Crimes que abalaram Pernambuco (2)

João Alberto Martins Sobral
Jornalista

Publicação: 06/08/2021 03:00

Demócrito de Souza Filho: Herdeiro do conceituado advogado criminalista Demócrito de Souza e de Maria Cristina Tasso de Souza e descendente de ilustres famílias pernambucanas, entrou na Faculdade de Direito do Recife em 1941. No dia 2 de março de 1945, no restaurante Lero-lero, no Centro do Recife, ele e Jorge Carneiro da Cunha rasgaram um retrato de Getúlio Vargas e distribuíram seus pedaços com os presentes. O incidente gerou reação imediata da polícia política e fez com que os estudantes se refugiassem na sede do Diario de Pernambuco, na Praça da Independência. No dia seguinte, os estudantes promoveram passeata contra a ditadura Vargas, que terminou com um comício. O primeiro orador foi o estudante Odilon Ribeiro Coutinho. Durante o discurso de Gilberto Freyre, na sacada do prédio, às 17h, a polícia de Pernambuco abriu fogo em várias direções. Demócrito, que estava ao lado, levou uma bala na testa, foi socorrido e levado para o Hospital do Pronto Socorro, onde morreu, às 20h50. Outro tiro matou o operário Manuel Elias dos Santos, conhecido por Manuel Carvoeiro, que estava entre o povo. Para evitar que o jornal publicasse a notícia das mortes, desencadeando um novo protesto contra o governo, policiais invadiram a redação e as páginas da edição do dia 4, que já estavam preparadas, foram destroçadas. Por se recusar a se submeter à censura prévia, o Diario deixou de circular no período de 4 de março a 8 de abril de 1945. O retorno foi garantido por uma sentença favorável à liberdade de imprensa, concedida pelo juiz Luiz Marinho. O fato gerou um inquérito que não levou à punição de nenhum integrante da polícia, com a alegação de  “crime de multidão”. A roupa que ele usava no dia do crime está até hoje preservada na Faculdade de Direito e, na Praça Adolfo Cirne, tem um busto dele com a inscrição “A Demócrito de Souza Filho, pelo transcurso de 10 anos de impunidade dos que lhe assassinaram e violaram a democracia no Brasil”. Alguns historiadores entendem que a morte de Demócrito de Souza Filho selou o fim da ditadura de Getúlio Vargas, depois de sua morte provocar manifestações por todo o país.

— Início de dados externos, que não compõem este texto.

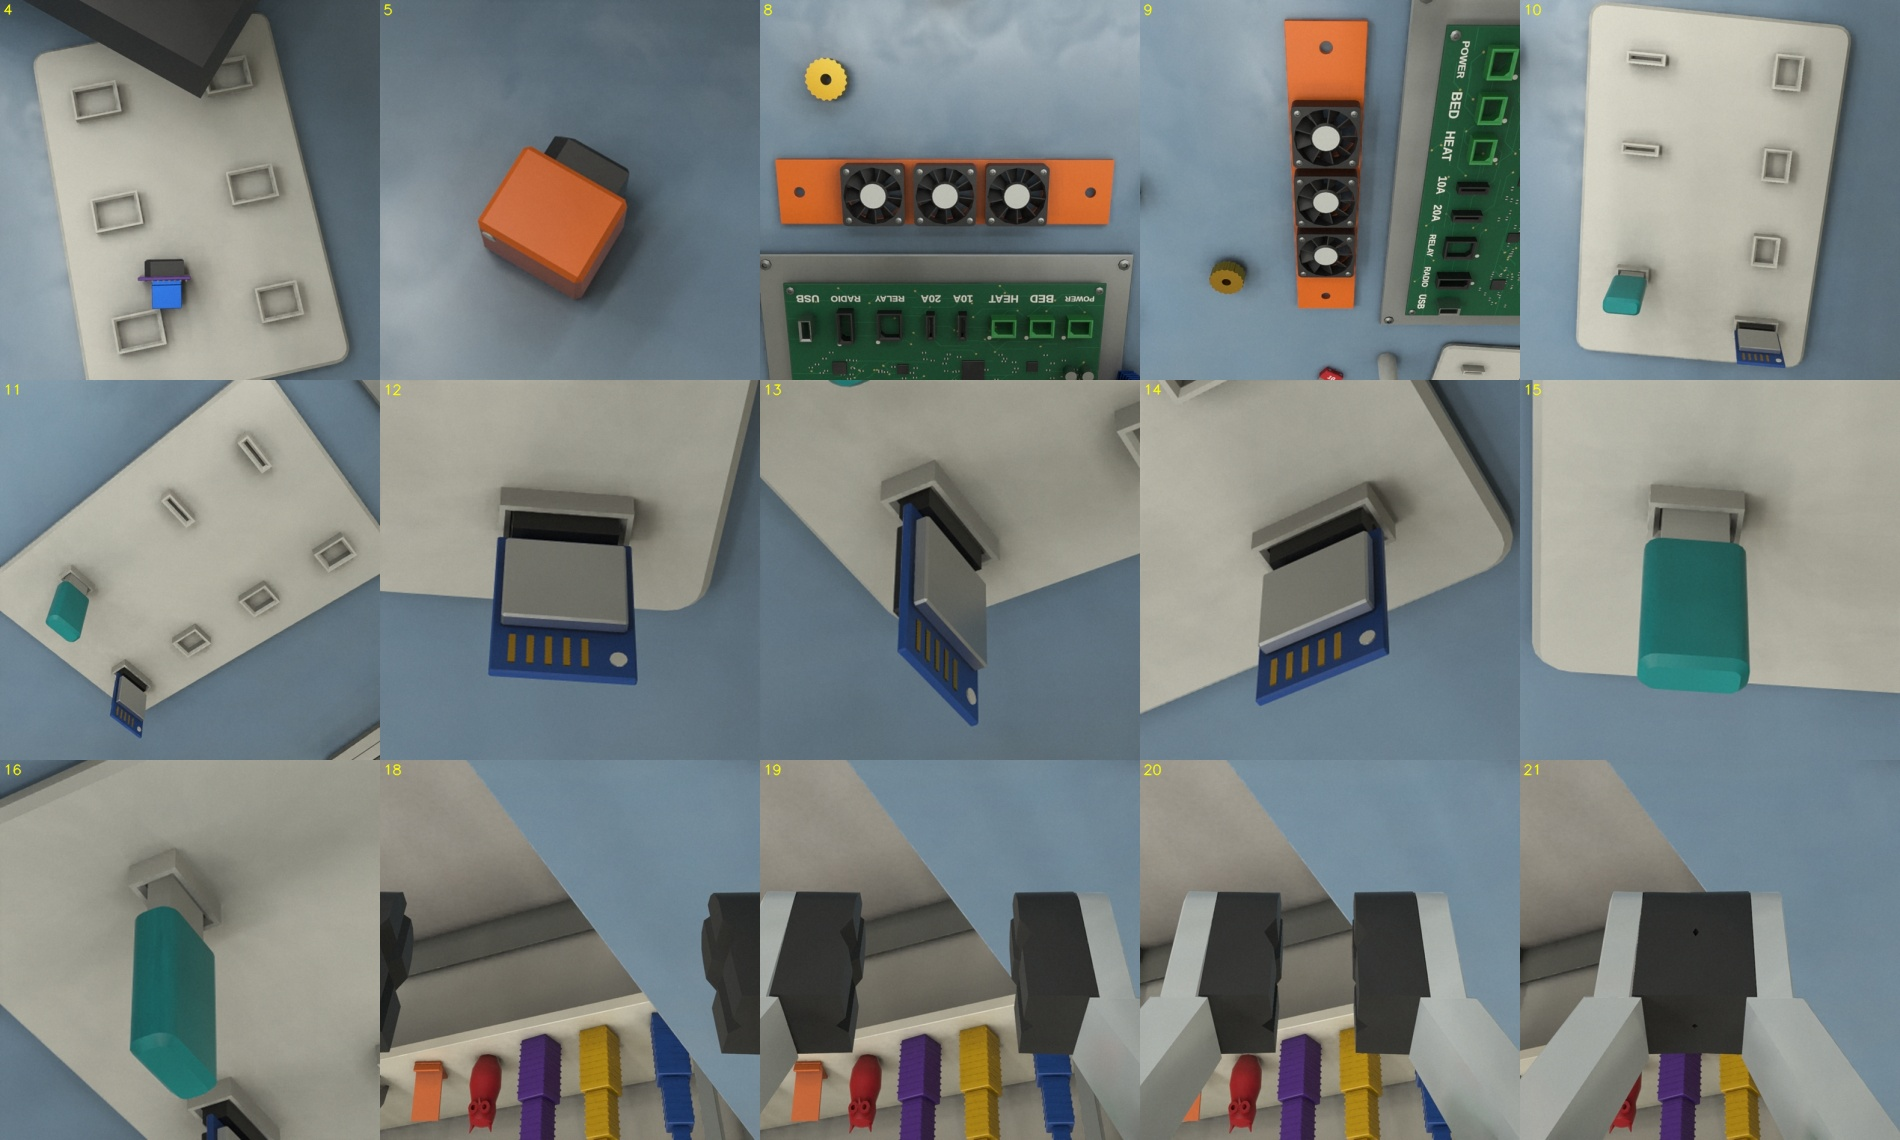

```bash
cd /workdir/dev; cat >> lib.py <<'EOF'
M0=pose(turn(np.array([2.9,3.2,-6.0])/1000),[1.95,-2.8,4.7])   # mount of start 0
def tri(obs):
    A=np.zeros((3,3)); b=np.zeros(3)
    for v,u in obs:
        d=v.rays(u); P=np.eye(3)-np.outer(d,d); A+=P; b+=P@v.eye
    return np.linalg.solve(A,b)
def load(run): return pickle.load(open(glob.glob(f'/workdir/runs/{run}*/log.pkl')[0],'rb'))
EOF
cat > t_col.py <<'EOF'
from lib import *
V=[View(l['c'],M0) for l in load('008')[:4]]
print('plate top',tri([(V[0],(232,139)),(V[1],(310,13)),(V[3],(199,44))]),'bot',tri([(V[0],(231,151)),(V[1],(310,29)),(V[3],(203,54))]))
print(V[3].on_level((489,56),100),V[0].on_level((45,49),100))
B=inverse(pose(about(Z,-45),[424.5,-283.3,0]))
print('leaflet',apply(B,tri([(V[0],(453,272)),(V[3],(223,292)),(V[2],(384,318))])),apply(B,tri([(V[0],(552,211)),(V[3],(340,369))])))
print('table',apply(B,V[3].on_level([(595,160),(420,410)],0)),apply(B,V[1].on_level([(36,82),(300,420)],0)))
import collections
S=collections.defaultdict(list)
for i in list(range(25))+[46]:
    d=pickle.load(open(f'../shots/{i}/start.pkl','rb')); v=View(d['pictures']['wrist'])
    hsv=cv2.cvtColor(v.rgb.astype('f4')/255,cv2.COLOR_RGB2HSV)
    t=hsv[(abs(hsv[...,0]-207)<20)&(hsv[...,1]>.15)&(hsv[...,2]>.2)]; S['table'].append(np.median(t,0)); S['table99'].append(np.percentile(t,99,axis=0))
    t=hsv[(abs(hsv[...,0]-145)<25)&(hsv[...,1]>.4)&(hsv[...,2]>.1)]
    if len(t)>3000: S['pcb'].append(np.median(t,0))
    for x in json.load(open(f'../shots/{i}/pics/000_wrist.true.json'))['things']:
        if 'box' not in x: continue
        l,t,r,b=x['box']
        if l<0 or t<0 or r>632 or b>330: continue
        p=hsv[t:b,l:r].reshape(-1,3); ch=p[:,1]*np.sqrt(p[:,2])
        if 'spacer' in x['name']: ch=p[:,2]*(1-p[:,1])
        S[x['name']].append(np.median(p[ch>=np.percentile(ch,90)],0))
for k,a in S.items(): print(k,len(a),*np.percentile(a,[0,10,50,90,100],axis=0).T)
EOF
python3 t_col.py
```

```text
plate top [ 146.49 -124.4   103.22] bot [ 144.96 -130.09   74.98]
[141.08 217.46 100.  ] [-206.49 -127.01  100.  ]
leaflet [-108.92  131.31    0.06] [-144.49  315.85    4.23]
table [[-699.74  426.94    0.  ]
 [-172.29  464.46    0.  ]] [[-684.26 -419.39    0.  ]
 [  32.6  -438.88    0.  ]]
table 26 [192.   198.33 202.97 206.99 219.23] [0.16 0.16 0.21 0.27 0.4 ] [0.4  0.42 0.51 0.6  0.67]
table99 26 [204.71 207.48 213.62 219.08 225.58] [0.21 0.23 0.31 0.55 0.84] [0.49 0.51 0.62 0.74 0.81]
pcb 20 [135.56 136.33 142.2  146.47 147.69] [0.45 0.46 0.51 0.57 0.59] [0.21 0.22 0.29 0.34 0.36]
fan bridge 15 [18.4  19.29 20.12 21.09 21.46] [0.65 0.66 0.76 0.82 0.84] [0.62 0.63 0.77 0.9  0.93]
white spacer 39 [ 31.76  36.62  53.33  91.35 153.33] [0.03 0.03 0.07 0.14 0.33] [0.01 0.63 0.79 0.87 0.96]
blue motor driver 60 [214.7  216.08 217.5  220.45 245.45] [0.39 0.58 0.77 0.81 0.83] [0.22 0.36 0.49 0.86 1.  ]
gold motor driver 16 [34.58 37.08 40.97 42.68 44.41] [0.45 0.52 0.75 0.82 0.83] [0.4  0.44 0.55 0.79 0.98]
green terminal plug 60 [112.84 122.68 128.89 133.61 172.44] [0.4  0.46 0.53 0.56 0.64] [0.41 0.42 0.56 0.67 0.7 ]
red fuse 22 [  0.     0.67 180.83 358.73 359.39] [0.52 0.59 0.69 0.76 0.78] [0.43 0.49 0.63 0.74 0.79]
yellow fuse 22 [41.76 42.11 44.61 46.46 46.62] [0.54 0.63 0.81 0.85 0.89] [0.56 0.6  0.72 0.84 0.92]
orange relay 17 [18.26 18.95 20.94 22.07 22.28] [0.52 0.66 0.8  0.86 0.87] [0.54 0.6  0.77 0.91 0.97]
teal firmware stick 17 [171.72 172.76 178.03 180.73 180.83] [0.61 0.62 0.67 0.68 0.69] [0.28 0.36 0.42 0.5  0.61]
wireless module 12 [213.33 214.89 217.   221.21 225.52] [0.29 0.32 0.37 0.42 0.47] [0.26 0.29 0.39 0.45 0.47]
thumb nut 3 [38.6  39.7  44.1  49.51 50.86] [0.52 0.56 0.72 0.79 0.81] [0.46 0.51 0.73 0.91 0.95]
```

Padre Henrique: Auxiliar de Dom Helder Camara, o padre Antônio Henrique Pereira Neto tinha 28 anos, era poliglota, tinha estudado nos Estados Unidos e era professor nos Colégios Vera Cruz, Marista e Municipal do Recife. No dia 27 de maio de 1969, participou de duas reuniões com jovens e pais, no Parnamirim. No final, recusou reiteradamente carona e foi visto a última vez por uma aluna sua, na companhia de três homens em uma rural verde e branca. Eram do Comando de Caça aos Comunistas e da Polícia Civil, que o sequestraram. No dia seguinte, às 6 horas da manhã, seu corpo foi encontrado com sinais de tortura e tiros na cabeça, na grama, entre o meio fio e uma cerca de arame farpado na Cidade Universitária. O modus operandi, as circunstâncias, as lesões e a natureza do crime indicavam ter sofrido torturas e ter sido executado por mais de um agente. De acordo com documentos do Centro de Informações da Marinha, relatos de seus familiares e colegas de trabalho, ele era alvo de intenso monitoramento, inclusive por escutas telefônicas. Em depoimento à Comissão Estadual da Memória e Verdade Dom Helder Camara, Orlando Lima da Cunha relatou que padre Henrique havia recebido uma carta com ameaças de morte, assinada pelo Comando de Caça aos Comunistas, que metralhou o Juvenato Dom Vital, local onde o padre trabalhava. Na ação, o estudante Cândido Pinto foi baleado e ficou paraplégico. Por 45 anos foi tratada como crime comum pela polícia. Só em 2014, a Comissão Estadual da Memória e Verdade conseguiu provar que o crime teve motivação política, com o envolvimento de agentes do Estado e civis integrantes da extrema direita pernambucana, como consta em relatório elaborado e divulgado pela equipe que participou do trabalho. A comissão revelou nomes de investigadores da Polícia Civil, um promotor que era diretor de investigação da Segurança Pública do Estado e o universitário Rogério Matos do Nascimento, que foi preso e condenado. Depois de quatro anos e três meses na prisão, foi solto, depois de um segundo julgamento, que o inocentou por falta de provas.